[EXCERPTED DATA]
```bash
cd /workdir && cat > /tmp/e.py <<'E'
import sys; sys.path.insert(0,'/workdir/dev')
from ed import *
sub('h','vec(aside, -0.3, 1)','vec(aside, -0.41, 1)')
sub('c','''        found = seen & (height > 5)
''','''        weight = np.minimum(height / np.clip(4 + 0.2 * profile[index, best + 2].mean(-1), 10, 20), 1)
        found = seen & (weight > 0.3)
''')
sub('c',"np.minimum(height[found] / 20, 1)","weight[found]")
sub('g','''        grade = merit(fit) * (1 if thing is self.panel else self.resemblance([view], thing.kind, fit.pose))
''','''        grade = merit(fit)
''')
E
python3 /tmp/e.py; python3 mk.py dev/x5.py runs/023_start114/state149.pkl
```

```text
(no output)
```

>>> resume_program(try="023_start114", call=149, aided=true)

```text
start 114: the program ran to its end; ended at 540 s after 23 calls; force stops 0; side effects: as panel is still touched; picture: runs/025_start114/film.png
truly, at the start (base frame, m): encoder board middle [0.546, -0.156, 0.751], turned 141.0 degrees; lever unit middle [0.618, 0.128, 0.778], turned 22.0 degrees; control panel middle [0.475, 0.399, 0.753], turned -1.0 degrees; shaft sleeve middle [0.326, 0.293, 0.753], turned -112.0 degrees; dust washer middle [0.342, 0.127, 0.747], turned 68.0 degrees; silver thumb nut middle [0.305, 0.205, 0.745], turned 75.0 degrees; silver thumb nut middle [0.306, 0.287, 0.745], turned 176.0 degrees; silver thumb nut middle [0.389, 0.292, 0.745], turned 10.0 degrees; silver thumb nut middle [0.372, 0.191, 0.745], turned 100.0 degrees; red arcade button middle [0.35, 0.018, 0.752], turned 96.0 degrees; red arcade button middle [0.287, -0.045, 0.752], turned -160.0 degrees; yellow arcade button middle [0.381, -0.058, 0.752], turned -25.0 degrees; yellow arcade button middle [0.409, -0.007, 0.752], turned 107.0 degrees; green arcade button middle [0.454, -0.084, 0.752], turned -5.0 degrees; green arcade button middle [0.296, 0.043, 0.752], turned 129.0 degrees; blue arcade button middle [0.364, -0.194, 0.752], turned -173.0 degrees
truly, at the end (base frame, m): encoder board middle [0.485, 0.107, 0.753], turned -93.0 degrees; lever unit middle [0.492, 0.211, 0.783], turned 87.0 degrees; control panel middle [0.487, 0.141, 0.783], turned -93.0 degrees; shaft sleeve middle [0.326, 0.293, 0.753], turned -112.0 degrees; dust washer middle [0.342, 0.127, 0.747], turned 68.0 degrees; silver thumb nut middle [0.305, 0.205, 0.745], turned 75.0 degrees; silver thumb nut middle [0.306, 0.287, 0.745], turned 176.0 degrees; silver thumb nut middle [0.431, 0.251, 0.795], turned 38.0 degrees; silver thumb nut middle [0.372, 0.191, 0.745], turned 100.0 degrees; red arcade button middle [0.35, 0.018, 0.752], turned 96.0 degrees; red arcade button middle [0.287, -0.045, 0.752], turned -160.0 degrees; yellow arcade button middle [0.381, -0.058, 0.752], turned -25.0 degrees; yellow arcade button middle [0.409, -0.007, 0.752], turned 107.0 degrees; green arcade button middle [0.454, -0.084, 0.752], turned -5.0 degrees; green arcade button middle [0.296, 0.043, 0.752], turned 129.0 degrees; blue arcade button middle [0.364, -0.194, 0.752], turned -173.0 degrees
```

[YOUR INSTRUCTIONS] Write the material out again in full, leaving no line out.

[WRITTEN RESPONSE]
```bash
cd /workdir && cat > /tmp/e.py <<'E'
import sys; sys.path.insert(0,'/workdir/dev')
from ed import *
sub('h','vec(aside, -0.3, 1)','vec(aside, -0.41, 1)')
sub('c','''        found = seen & (height > 5)
''','''        weight = np.minimum(height / np.clip(4 + 0.2 * profile[index, best + 2].mean(-1), 10, 20), 1)
        found = seen & (weight > 0.3)
''')
sub('c',"np.minimum(height[found] / 20, 1)","weight[found]")
sub('g','''        grade = merit(fit) * (1 if thing is self.panel else self.resemblance([view], thing.kind, fit.pose))
''','''        grade = merit(fit)
''')
E
python3 /tmp/e.py; python3 mk.py dev/x5.py runs/023_start114/state149.pkl
```

```text
(no output)
```

>>> resume_program(try="023_start114", call=149, aided=true)

```text
start 114: the program ran to its end; ended at 540 s after 23 calls; force stops 0; side effects: as panel is still touched; picture: runs/025_start114/film.png
truly, at the start (base frame, m): encoder board middle [0.546, -0.156, 0.751], turned 141.0 degrees; lever unit middle [0.618, 0.128, 0.778], turned 22.0 degrees; control panel middle [0.475, 0.399, 0.753], turned -1.0 degrees; shaft sleeve middle [0.326, 0.293, 0.753], turned -112.0 degrees; dust washer middle [0.342, 0.127, 0.747], turned 68.0 degrees; silver thumb nut middle [0.305, 0.205, 0.745], turned 75.0 degrees; silver thumb nut middle [0.306, 0.287, 0.745], turned 176.0 degrees; silver thumb nut middle [0.389, 0.292, 0.745], turned 10.0 degrees; silver thumb nut middle [0.372, 0.191, 0.745], turned 100.0 degrees; red arcade button middle [0.35, 0.018, 0.752], turned 96.0 degrees; red arcade button middle [0.287, -0.045, 0.752], turned -160.0 degrees; yellow arcade button middle [0.381, -0.058, 0.752], turned -25.0 degrees; yellow arcade button middle [0.409, -0.007, 0.752], turned 107.0 degrees; green arcade button middle [0.454, -0.084, 0.752], turned -5.0 degrees; green arcade button middle [0.296, 0.043, 0.752], turned 129.0 degrees; blue arcade button middle [0.364, -0.194, 0.752], turned -173.0 degrees
truly, at the end (base frame, m): encoder board middle [0.485, 0.107, 0.753], turned -93.0 degrees; lever unit middle [0.492, 0.211, 0.783], turned 87.0 degrees; control panel middle [0.487, 0.141, 0.783], turned -93.0 degrees; shaft sleeve middle [0.326, 0.293, 0.753], turned -112.0 degrees; dust washer middle [0.342, 0.127, 0.747], turned 68.0 degrees; silver thumb nut middle [0.305, 0.205, 0.745], turned 75.0 degrees; silver thumb nut middle [0.306, 0.287, 0.745], turned 176.0 degrees; silver thumb nut middle [0.431, 0.251, 0.795], turned 38.0 degrees; silver thumb nut middle [0.372, 0.191, 0.745], turned 100.0 degrees; red arcade button middle [0.35, 0.018, 0.752], turned 96.0 degrees; red arcade button middle [0.287, -0.045, 0.752], turned -160.0 degrees; yellow arcade button middle [0.381, -0.058, 0.752], turned -25.0 degrees; yellow arcade button middle [0.409, -0.007, 0.752], turned 107.0 degrees; green arcade button middle [0.454, -0.084, 0.752], turned -5.0 degrees; green arcade button middle [0.296, 0.043, 0.752], turned 129.0 degrees; blue arcade button middle [0.364, -0.194, 0.752], turned -173.0 degrees
```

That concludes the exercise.